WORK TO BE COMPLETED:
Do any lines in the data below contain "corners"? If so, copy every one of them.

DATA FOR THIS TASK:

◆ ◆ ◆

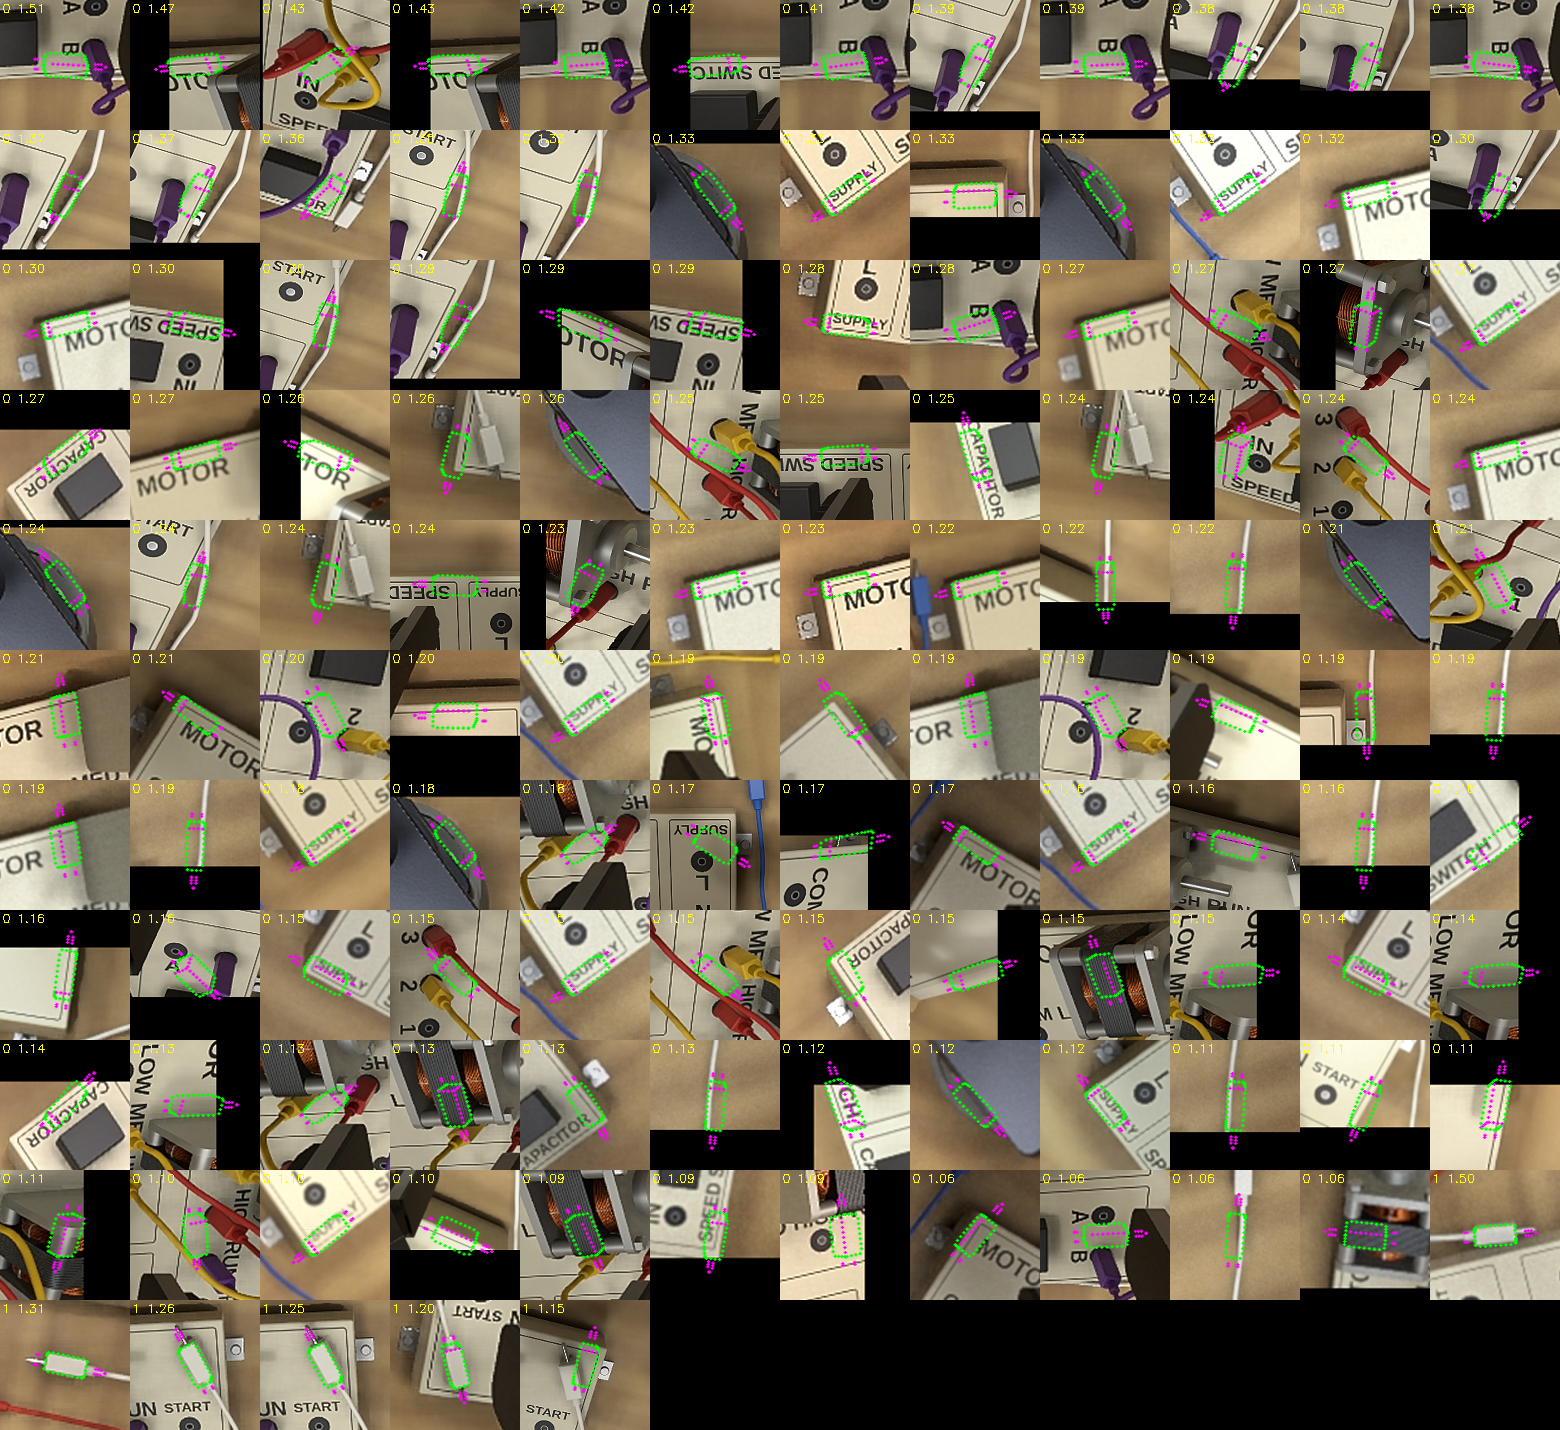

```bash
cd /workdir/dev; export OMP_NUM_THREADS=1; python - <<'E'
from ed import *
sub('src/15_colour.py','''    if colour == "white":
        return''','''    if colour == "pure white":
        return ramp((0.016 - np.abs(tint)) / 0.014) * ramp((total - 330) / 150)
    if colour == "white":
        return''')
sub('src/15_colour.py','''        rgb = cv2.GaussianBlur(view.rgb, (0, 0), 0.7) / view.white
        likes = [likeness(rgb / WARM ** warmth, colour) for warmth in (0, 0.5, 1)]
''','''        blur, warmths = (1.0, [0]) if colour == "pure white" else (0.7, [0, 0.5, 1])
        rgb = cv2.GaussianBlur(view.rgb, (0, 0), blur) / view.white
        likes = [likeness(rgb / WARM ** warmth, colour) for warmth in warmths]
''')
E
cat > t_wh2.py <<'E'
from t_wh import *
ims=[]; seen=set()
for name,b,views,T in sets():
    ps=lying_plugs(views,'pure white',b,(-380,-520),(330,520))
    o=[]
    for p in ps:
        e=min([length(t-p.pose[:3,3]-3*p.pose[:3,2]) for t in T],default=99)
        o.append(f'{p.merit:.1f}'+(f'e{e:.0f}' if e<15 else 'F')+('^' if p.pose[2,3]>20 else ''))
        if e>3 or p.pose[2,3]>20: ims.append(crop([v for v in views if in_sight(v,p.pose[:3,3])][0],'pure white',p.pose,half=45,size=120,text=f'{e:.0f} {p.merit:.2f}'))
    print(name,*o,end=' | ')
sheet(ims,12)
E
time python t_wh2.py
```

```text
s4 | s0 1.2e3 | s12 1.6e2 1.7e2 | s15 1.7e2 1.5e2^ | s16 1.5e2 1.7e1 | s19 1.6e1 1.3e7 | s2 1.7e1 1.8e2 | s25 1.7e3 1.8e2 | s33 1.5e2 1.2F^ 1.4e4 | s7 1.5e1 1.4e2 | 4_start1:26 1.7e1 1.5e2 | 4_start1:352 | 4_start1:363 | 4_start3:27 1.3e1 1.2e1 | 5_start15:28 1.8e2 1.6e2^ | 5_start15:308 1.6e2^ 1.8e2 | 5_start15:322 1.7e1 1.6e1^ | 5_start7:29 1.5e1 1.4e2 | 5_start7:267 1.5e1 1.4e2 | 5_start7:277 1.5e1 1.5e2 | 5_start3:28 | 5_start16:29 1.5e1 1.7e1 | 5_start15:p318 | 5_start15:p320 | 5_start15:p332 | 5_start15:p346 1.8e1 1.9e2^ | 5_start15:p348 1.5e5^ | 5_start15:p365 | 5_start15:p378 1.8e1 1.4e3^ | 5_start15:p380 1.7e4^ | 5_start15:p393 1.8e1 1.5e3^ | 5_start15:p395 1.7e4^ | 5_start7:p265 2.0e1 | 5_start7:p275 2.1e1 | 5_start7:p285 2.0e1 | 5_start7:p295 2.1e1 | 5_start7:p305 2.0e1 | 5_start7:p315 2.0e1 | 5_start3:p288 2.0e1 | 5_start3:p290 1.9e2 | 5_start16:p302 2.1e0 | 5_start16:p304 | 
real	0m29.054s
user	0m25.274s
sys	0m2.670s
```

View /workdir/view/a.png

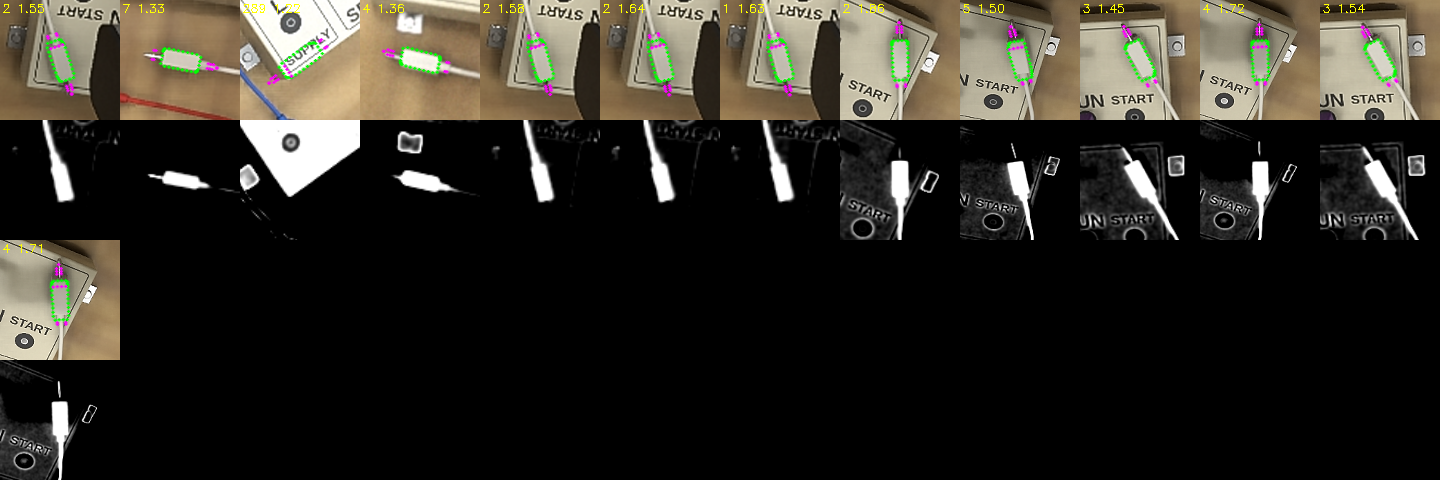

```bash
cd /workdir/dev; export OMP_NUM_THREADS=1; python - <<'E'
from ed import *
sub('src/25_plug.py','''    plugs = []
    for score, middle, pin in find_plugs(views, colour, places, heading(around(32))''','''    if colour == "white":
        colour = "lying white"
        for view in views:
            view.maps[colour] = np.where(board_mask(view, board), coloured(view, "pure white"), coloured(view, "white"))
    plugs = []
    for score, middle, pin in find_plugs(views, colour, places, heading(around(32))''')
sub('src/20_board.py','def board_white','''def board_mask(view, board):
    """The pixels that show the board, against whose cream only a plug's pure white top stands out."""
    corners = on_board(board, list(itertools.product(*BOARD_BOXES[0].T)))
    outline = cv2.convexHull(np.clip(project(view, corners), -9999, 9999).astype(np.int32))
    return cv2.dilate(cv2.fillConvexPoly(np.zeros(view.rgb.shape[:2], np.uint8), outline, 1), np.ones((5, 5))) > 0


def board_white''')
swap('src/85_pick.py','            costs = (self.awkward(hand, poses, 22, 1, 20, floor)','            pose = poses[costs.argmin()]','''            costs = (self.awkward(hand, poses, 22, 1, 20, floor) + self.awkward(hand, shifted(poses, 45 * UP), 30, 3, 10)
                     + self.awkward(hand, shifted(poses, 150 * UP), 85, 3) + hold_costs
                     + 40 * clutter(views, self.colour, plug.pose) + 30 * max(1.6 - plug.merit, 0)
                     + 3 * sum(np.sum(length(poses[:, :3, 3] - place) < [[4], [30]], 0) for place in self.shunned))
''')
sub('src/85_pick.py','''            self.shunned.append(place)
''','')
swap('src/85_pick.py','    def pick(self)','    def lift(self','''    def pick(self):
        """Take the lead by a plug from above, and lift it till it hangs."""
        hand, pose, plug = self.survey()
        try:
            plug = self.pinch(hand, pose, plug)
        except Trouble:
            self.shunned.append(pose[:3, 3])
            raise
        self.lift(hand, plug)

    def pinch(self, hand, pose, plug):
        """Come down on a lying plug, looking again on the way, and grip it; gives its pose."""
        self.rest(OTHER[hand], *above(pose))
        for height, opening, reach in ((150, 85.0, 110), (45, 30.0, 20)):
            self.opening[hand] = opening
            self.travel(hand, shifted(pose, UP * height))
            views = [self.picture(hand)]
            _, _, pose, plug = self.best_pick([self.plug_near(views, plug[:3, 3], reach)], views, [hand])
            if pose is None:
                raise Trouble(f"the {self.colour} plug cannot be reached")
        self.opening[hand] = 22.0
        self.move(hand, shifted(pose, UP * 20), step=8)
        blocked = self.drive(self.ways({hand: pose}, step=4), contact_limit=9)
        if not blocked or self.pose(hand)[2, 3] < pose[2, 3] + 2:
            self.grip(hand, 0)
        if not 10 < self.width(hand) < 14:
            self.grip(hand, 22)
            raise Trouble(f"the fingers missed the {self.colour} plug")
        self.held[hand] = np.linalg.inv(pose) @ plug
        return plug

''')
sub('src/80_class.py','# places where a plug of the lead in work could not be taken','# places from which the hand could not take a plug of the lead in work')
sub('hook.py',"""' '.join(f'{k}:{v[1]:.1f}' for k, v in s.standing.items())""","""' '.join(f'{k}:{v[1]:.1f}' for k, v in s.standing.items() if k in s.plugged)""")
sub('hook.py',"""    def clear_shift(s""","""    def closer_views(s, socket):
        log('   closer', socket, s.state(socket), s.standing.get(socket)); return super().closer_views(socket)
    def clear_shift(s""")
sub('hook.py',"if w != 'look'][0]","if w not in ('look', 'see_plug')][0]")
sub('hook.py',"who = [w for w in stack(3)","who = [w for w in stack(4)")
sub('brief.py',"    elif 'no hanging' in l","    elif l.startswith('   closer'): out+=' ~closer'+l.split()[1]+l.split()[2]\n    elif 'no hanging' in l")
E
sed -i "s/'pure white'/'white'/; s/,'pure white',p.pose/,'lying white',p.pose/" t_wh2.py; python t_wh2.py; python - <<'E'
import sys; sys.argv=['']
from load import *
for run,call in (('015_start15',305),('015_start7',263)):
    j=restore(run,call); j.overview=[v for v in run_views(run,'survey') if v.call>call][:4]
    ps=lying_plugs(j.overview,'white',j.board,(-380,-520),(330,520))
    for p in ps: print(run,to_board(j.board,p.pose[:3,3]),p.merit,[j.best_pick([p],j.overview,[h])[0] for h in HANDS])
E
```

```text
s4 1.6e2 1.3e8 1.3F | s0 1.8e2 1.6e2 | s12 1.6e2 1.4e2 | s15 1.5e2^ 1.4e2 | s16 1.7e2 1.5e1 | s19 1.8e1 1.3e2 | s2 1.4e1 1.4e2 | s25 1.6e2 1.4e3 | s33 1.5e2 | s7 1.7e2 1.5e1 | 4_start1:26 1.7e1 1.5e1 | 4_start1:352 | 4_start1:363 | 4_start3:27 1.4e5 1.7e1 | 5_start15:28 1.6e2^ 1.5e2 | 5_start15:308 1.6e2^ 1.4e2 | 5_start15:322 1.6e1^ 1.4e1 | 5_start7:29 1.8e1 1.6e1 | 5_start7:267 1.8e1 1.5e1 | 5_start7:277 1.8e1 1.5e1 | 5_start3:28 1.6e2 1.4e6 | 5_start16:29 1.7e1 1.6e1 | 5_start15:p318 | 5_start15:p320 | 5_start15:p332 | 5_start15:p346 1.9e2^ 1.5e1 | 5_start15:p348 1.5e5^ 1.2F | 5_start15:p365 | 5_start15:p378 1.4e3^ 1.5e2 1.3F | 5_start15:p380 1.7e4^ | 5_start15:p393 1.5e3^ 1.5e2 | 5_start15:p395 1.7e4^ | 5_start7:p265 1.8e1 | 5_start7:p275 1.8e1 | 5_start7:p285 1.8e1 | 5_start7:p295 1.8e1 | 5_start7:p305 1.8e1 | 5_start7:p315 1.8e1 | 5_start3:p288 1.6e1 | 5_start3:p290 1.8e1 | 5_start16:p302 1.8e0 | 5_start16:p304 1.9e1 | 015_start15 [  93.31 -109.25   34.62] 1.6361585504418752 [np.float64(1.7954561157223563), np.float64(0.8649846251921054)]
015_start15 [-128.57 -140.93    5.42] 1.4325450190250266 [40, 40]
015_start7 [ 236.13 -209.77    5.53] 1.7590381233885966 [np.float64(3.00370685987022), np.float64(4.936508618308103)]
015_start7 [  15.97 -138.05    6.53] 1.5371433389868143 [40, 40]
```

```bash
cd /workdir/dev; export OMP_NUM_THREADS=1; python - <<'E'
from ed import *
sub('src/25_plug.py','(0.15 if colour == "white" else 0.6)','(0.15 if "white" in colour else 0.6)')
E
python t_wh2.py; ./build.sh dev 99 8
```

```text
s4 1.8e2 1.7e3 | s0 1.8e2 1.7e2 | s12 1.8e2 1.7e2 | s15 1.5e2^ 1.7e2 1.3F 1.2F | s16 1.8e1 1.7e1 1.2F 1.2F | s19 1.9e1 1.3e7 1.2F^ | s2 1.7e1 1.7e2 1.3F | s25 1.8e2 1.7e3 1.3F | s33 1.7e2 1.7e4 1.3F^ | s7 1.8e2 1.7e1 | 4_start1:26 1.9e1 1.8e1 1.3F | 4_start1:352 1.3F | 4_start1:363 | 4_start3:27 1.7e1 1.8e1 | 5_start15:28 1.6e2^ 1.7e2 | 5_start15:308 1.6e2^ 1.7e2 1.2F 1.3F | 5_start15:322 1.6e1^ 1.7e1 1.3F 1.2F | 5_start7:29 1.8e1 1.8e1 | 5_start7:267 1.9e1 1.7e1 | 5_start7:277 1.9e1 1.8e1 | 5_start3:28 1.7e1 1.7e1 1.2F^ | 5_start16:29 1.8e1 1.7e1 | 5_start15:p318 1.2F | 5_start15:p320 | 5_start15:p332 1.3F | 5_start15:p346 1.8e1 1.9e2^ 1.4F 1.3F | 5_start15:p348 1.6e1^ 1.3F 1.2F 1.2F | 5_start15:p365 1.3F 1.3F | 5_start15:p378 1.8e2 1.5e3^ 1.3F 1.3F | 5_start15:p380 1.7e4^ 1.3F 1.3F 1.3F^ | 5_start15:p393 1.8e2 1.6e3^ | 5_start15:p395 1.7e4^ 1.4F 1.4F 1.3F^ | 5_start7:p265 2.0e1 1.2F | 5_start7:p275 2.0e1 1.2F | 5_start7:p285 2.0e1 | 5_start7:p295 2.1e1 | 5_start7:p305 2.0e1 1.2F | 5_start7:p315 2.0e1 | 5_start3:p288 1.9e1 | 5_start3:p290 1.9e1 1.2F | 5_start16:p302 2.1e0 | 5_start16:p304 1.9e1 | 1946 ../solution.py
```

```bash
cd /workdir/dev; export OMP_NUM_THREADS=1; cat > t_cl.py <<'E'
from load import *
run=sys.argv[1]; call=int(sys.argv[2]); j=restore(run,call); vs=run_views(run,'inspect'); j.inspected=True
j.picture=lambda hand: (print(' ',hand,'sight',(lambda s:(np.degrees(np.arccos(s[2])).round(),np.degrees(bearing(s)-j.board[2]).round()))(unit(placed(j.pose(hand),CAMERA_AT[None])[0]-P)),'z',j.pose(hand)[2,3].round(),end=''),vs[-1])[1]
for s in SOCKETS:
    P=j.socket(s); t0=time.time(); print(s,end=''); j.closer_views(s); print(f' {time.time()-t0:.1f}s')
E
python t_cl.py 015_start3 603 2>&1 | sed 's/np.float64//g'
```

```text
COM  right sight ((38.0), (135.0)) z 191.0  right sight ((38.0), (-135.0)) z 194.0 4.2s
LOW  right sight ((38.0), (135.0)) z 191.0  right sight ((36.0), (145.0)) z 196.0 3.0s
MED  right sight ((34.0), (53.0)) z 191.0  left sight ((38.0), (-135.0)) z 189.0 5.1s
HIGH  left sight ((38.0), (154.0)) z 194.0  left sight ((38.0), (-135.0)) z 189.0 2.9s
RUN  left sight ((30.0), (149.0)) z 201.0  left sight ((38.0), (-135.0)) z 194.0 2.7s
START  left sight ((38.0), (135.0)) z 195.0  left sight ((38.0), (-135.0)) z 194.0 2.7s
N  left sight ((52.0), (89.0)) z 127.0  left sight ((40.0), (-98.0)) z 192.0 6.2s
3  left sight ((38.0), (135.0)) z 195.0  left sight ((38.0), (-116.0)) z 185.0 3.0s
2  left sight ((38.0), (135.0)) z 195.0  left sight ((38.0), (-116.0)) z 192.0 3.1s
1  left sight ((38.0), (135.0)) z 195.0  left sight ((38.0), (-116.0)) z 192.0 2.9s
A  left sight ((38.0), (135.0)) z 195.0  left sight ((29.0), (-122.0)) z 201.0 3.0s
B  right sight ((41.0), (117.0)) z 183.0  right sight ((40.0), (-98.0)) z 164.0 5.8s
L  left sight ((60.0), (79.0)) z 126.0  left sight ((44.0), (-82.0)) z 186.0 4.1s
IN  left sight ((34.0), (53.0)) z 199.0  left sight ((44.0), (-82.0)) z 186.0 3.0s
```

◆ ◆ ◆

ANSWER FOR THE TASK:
    corners = on_board(board, list(itertools.product(*BOARD_BOXES[0].T)))
    outline = cv2.convexHull(np.clip(project(view, corners), -9999, 9999).astype(np.int32))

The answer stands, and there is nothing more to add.